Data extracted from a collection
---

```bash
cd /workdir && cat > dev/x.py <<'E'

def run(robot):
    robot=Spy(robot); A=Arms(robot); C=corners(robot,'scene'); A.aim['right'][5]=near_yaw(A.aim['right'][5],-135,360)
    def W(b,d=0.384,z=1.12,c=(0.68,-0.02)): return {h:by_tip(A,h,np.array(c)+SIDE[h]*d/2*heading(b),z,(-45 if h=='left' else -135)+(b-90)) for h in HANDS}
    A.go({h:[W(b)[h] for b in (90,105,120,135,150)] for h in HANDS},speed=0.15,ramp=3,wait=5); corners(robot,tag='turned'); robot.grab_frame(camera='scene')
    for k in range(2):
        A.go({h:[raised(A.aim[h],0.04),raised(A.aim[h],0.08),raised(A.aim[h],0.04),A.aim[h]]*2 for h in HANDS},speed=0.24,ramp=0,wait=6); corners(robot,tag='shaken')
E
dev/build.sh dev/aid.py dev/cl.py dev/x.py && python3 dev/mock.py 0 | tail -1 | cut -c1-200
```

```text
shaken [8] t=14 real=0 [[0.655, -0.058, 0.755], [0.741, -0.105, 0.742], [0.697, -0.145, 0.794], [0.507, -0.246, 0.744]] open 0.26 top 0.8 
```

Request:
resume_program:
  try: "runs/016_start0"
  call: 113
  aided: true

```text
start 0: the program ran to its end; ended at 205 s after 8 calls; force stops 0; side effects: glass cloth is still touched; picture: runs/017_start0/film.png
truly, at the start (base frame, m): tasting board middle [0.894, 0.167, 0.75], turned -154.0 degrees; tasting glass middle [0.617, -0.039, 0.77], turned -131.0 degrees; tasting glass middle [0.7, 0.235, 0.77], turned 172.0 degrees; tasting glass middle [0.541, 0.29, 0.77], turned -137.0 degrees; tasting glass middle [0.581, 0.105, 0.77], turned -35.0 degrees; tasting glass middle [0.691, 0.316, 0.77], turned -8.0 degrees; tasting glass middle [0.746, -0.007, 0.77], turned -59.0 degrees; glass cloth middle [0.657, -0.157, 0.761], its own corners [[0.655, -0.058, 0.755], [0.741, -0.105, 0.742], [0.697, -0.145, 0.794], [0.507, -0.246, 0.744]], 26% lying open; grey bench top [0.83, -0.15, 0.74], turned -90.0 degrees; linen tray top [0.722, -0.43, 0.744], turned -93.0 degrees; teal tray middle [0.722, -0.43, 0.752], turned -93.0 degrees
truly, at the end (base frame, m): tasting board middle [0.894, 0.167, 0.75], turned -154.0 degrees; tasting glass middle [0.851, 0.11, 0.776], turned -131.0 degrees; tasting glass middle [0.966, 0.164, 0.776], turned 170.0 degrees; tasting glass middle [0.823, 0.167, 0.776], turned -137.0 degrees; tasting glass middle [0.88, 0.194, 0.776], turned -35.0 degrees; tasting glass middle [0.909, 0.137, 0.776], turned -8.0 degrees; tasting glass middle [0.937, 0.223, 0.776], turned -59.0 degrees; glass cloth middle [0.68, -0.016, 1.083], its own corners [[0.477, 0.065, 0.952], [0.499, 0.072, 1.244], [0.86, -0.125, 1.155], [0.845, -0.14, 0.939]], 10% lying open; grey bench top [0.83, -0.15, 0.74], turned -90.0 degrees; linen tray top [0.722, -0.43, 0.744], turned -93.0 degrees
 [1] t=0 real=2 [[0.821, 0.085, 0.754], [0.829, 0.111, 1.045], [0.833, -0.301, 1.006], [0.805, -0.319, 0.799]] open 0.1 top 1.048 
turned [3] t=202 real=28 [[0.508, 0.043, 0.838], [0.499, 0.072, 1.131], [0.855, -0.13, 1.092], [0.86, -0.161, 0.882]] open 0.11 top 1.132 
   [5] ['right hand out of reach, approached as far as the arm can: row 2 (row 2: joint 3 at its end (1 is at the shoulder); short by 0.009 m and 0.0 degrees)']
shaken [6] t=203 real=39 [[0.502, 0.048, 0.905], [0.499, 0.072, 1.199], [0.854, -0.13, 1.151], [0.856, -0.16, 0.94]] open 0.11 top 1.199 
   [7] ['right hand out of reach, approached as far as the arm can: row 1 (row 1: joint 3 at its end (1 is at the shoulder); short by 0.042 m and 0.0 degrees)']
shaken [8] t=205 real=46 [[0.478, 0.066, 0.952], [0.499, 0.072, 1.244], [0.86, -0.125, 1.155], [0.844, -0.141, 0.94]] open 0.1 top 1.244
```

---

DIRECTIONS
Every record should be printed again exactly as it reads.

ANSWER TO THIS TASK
```bash
cd /workdir && cat > dev/x.py <<'E'

def run(robot):
    robot=Spy(robot); A=Arms(robot); C=corners(robot,'scene'); A.aim['right'][5]=near_yaw(A.aim['right'][5],-135,360)
    def W(b,d=0.384,z=1.12,c=(0.68,-0.02)): return {h:by_tip(A,h,np.array(c)+SIDE[h]*d/2*heading(b),z,(-45 if h=='left' else -135)+(b-90)) for h in HANDS}
    A.go({h:[W(b)[h] for b in (90,105,120,135,150)] for h in HANDS},speed=0.15,ramp=3,wait=5); corners(robot,tag='turned'); robot.grab_frame(camera='scene')
    for k in range(2):
        A.go({h:[raised(A.aim[h],0.04),raised(A.aim[h],0.08),raised(A.aim[h],0.04),A.aim[h]]*2 for h in HANDS},speed=0.24,ramp=0,wait=6); corners(robot,tag='shaken')
E
dev/build.sh dev/aid.py dev/cl.py dev/x.py && python3 dev/mock.py 0 | tail -1 | cut -c1-200
```

```text
shaken [8] t=14 real=0 [[0.655, -0.058, 0.755], [0.741, -0.105, 0.742], [0.697, -0.145, 0.794], [0.507, -0.246, 0.744]] open 0.26 top 0.8 
```

Request:
resume_program:
  try: "runs/016_start0"
  call: 113
  aided: true

```text
start 0: the program ran to its end; ended at 205 s after 8 calls; force stops 0; side effects: glass cloth is still touched; picture: runs/017_start0/film.png
truly, at the start (base frame, m): tasting board middle [0.894, 0.167, 0.75], turned -154.0 degrees; tasting glass middle [0.617, -0.039, 0.77], turned -131.0 degrees; tasting glass middle [0.7, 0.235, 0.77], turned 172.0 degrees; tasting glass middle [0.541, 0.29, 0.77], turned -137.0 degrees; tasting glass middle [0.581, 0.105, 0.77], turned -35.0 degrees; tasting glass middle [0.691, 0.316, 0.77], turned -8.0 degrees; tasting glass middle [0.746, -0.007, 0.77], turned -59.0 degrees; glass cloth middle [0.657, -0.157, 0.761], its own corners [[0.655, -0.058, 0.755], [0.741, -0.105, 0.742], [0.697, -0.145, 0.794], [0.507, -0.246, 0.744]], 26% lying open; grey bench top [0.83, -0.15, 0.74], turned -90.0 degrees; linen tray top [0.722, -0.43, 0.744], turned -93.0 degrees; teal tray middle [0.722, -0.43, 0.752], turned -93.0 degrees
truly, at the end (base frame, m): tasting board middle [0.894, 0.167, 0.75], turned -154.0 degrees; tasting glass middle [0.851, 0.11, 0.776], turned -131.0 degrees; tasting glass middle [0.966, 0.164, 0.776], turned 170.0 degrees; tasting glass middle [0.823, 0.167, 0.776], turned -137.0 degrees; tasting glass middle [0.88, 0.194, 0.776], turned -35.0 degrees; tasting glass middle [0.909, 0.137, 0.776], turned -8.0 degrees; tasting glass middle [0.937, 0.223, 0.776], turned -59.0 degrees; glass cloth middle [0.68, -0.016, 1.083], its own corners [[0.477, 0.065, 0.952], [0.499, 0.072, 1.244], [0.86, -0.125, 1.155], [0.845, -0.14, 0.939]], 10% lying open; grey bench top [0.83, -0.15, 0.74], turned -90.0 degrees; linen tray top [0.722, -0.43, 0.744], turned -93.0 degrees
 [1] t=0 real=2 [[0.821, 0.085, 0.754], [0.829, 0.111, 1.045], [0.833, -0.301, 1.006], [0.805, -0.319, 0.799]] open 0.1 top 1.048 
turned [3] t=202 real=28 [[0.508, 0.043, 0.838], [0.499, 0.072, 1.131], [0.855, -0.13, 1.092], [0.86, -0.161, 0.882]] open 0.11 top 1.132 
   [5] ['right hand out of reach, approached as far as the arm can: row 2 (row 2: joint 3 at its end (1 is at the shoulder); short by 0.009 m and 0.0 degrees)']
shaken [6] t=203 real=39 [[0.502, 0.048, 0.905], [0.499, 0.072, 1.199], [0.854, -0.13, 1.151], [0.856, -0.16, 0.94]] open 0.11 top 1.199 
   [7] ['right hand out of reach, approached as far as the arm can: row 1 (row 1: joint 3 at its end (1 is at the shoulder); short by 0.042 m and 0.0 degrees)']
shaken [8] t=205 real=46 [[0.478, 0.066, 0.952], [0.499, 0.072, 1.244], [0.86, -0.125, 1.155], [0.844, -0.141, 0.94]] open 0.1 top 1.244
```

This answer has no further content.